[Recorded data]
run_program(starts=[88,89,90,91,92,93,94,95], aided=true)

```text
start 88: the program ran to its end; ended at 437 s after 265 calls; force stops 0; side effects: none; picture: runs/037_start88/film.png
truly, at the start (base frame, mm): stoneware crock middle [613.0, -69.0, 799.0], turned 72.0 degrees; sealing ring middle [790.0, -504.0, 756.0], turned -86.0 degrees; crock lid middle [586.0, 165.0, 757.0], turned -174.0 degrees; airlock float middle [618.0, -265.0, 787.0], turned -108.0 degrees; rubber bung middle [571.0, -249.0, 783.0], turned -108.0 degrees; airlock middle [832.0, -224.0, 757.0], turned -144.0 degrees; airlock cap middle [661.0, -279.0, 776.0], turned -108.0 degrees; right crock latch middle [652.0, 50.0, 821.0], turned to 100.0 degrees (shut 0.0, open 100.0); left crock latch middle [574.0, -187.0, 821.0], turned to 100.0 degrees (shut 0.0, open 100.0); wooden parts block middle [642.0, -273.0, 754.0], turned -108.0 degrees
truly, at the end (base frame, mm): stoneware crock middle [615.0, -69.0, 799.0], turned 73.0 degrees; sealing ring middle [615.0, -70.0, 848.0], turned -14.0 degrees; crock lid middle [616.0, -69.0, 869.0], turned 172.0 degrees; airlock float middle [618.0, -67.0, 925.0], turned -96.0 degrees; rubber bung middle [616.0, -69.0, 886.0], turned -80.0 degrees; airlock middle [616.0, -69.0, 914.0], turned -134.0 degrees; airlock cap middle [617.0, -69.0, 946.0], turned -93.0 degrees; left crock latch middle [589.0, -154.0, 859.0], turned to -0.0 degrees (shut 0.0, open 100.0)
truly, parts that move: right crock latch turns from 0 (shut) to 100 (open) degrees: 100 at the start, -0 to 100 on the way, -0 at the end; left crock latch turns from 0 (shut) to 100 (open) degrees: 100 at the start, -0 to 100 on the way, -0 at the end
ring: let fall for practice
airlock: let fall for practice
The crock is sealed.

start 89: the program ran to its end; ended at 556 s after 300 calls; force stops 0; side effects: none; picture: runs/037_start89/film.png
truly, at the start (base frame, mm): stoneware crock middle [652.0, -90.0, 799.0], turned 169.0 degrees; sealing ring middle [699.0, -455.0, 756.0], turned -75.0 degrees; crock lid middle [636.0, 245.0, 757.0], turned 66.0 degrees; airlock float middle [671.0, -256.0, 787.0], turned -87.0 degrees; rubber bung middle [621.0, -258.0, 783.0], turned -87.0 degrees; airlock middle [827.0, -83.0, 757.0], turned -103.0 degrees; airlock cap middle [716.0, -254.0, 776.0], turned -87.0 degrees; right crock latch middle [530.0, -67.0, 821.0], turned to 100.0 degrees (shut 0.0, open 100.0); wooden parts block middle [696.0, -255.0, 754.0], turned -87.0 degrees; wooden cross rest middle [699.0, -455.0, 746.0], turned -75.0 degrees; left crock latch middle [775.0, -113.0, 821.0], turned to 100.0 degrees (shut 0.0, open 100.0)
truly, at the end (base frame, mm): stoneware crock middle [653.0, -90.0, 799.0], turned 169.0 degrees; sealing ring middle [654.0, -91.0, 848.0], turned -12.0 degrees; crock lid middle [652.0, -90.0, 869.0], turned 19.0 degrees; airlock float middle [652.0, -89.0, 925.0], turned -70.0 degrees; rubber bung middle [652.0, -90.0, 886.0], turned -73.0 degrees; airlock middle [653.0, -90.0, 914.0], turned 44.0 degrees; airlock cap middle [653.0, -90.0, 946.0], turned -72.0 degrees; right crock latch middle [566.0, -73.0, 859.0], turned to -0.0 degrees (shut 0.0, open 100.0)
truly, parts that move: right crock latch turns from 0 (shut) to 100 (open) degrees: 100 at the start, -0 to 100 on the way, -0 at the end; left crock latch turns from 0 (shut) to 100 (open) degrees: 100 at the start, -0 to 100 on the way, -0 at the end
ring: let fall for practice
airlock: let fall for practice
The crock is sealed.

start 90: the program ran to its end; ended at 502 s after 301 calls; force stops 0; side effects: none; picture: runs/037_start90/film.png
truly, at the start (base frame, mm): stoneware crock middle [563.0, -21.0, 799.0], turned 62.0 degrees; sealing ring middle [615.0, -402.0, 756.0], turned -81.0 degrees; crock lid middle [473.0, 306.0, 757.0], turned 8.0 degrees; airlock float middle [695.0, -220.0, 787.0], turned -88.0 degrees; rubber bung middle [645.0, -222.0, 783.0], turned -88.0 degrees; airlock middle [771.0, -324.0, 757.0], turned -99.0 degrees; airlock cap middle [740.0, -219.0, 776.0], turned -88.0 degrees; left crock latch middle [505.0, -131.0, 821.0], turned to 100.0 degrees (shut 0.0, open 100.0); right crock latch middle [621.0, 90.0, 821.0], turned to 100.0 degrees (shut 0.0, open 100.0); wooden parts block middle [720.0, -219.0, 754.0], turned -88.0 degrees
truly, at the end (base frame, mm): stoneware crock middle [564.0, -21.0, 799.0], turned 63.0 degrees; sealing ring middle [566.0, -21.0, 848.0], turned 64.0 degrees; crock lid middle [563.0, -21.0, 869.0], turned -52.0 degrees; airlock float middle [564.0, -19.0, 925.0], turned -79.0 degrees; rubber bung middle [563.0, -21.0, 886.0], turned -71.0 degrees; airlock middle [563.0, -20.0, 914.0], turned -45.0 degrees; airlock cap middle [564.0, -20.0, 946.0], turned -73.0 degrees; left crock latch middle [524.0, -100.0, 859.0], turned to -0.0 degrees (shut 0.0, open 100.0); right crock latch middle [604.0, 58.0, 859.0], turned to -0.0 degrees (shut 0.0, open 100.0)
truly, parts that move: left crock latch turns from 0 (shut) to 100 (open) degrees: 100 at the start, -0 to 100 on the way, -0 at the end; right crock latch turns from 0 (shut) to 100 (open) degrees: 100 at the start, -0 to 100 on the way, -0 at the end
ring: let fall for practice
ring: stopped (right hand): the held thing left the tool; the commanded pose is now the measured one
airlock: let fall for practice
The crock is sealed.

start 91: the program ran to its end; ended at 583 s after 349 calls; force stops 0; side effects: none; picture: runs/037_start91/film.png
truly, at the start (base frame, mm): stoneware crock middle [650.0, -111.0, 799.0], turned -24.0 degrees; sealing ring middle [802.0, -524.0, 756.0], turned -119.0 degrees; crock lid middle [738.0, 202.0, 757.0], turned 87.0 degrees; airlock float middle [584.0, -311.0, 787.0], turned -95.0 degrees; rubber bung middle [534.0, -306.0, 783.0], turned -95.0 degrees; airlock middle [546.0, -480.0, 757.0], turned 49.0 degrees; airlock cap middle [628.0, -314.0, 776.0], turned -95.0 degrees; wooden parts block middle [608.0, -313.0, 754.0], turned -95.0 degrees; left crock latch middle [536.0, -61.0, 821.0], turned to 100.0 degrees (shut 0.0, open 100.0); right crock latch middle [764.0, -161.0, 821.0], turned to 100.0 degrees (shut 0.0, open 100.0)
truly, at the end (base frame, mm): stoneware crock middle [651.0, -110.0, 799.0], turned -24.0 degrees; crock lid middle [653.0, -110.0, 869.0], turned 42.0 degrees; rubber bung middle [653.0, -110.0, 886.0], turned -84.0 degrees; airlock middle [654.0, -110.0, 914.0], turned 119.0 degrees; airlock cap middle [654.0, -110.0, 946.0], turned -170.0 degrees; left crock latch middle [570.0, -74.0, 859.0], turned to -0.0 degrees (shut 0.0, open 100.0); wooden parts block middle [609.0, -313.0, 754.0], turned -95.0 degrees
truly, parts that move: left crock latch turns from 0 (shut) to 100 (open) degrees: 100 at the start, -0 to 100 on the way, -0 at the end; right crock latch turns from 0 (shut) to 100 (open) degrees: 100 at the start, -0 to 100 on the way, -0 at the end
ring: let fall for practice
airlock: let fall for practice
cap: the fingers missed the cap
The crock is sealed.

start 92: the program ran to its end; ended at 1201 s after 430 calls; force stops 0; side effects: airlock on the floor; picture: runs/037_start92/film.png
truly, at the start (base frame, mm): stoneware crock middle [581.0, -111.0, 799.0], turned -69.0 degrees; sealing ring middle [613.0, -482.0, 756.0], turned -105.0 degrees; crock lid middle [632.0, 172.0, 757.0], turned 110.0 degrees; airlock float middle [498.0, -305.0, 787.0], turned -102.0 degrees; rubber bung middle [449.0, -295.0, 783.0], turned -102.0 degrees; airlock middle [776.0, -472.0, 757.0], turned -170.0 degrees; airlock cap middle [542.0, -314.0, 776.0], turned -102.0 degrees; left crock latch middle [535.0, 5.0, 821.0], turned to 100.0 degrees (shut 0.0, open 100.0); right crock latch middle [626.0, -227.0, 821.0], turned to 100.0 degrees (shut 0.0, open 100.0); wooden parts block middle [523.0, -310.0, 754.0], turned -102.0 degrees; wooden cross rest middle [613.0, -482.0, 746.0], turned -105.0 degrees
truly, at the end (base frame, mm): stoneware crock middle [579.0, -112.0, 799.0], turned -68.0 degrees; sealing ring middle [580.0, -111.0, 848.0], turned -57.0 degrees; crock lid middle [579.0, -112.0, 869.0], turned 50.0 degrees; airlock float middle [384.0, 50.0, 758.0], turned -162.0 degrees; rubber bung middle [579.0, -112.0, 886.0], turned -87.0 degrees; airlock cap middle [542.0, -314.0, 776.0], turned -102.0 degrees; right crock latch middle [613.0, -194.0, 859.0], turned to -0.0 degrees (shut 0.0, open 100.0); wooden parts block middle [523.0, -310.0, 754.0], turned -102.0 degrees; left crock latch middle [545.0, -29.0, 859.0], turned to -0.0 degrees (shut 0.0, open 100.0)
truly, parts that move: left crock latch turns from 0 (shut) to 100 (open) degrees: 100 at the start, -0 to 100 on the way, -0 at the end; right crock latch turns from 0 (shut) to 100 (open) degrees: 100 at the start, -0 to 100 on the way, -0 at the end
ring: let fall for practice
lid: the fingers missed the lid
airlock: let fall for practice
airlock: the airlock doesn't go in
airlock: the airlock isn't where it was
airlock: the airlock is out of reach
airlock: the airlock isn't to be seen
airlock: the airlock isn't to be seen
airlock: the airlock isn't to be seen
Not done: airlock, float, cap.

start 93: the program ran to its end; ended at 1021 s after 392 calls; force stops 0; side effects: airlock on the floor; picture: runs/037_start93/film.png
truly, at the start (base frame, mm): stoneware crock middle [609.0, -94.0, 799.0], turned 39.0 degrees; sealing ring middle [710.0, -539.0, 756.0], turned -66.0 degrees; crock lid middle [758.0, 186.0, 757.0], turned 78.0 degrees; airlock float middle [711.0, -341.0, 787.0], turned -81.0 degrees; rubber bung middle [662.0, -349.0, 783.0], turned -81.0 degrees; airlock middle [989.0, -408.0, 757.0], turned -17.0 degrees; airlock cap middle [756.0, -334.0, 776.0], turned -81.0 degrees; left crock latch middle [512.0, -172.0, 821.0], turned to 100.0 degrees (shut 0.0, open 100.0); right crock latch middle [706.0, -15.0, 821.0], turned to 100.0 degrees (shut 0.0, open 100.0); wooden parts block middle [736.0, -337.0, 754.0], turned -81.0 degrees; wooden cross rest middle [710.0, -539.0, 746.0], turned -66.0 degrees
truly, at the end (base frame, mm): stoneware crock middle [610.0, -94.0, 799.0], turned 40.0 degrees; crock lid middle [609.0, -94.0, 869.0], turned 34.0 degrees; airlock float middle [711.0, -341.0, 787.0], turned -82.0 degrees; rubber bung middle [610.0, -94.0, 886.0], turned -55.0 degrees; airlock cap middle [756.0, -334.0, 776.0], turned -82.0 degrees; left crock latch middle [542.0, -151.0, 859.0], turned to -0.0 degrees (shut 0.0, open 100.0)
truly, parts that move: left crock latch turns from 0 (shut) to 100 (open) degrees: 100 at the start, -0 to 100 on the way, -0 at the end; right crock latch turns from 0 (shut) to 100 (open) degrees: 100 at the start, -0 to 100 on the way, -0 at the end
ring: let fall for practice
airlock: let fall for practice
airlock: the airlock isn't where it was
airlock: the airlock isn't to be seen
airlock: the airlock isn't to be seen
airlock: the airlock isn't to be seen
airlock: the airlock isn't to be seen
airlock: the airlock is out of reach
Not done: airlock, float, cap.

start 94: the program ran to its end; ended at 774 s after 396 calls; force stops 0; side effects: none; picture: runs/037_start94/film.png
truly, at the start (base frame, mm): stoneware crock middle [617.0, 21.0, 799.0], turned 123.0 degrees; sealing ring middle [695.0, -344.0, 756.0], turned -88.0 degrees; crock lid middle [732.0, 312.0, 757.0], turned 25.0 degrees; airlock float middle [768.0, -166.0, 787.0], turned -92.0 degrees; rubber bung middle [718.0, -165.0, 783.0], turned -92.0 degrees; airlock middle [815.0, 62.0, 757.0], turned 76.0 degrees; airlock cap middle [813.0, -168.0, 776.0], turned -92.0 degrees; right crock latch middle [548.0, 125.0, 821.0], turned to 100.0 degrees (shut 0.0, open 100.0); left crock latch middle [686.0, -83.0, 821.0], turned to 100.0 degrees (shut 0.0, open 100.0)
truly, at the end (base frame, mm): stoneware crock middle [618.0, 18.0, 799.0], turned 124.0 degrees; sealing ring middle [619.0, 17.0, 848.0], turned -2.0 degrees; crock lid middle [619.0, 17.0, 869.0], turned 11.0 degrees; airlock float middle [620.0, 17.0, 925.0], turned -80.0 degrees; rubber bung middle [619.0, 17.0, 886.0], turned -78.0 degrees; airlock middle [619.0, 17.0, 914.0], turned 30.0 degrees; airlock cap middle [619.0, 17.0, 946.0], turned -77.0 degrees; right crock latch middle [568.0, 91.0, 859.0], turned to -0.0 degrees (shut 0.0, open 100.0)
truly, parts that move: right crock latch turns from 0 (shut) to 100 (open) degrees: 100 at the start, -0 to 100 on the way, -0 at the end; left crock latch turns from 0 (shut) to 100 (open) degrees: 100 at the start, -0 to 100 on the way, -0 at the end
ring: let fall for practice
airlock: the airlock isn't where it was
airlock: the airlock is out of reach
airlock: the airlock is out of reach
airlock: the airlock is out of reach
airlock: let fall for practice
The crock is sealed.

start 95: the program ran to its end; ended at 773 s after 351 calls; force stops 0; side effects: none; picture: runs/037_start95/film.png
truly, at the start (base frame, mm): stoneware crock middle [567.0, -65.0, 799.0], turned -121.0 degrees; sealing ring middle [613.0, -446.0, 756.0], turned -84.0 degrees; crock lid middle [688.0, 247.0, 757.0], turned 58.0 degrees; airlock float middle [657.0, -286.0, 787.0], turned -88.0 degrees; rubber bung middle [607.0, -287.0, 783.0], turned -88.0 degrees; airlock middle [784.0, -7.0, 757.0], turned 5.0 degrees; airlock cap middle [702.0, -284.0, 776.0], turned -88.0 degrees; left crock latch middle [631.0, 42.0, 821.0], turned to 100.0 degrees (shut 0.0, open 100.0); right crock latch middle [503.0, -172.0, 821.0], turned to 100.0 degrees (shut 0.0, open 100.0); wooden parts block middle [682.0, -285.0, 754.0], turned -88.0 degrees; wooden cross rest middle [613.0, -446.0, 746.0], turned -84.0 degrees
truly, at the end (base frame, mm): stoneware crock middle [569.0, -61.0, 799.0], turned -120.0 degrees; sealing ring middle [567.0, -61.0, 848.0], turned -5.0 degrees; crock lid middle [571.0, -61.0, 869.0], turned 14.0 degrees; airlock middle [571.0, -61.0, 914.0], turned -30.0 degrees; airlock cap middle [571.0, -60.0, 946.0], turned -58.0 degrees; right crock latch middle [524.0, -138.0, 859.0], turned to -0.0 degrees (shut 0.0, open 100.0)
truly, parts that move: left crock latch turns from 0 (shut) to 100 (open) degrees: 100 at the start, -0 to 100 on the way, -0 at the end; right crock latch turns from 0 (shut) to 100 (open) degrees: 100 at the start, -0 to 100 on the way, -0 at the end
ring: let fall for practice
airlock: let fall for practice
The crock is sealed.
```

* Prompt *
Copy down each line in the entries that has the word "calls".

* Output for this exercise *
start 88: the program ran to its end; ended at 437 s after 265 calls; force stops 0; side effects: none; picture: runs/037_start88/film.png
start 89: the program ran to its end; ended at 556 s after 300 calls; force stops 0; side effects: none; picture: runs/037_start89/film.png
start 90: the program ran to its end; ended at 502 s after 301 calls; force stops 0; side effects: none; picture: runs/037_start90/film.png
start 91: the program ran to its end; ended at 583 s after 349 calls; force stops 0; side effects: none; picture: runs/037_start91/film.png
start 92: the program ran to its end; ended at 1201 s after 430 calls; force stops 0; side effects: airlock on the floor; picture: runs/037_start92/film.png
start 93: the program ran to its end; ended at 1021 s after 392 calls; force stops 0; side effects: airlock on the floor; picture: runs/037_start93/film.png
start 94: the program ran to its end; ended at 774 s after 396 calls; force stops 0; side effects: none; picture: runs/037_start94/film.png
start 95: the program ran to its end; ended at 773 s after 351 calls; force stops 0; side effects: none; picture: runs/037_start95/film.png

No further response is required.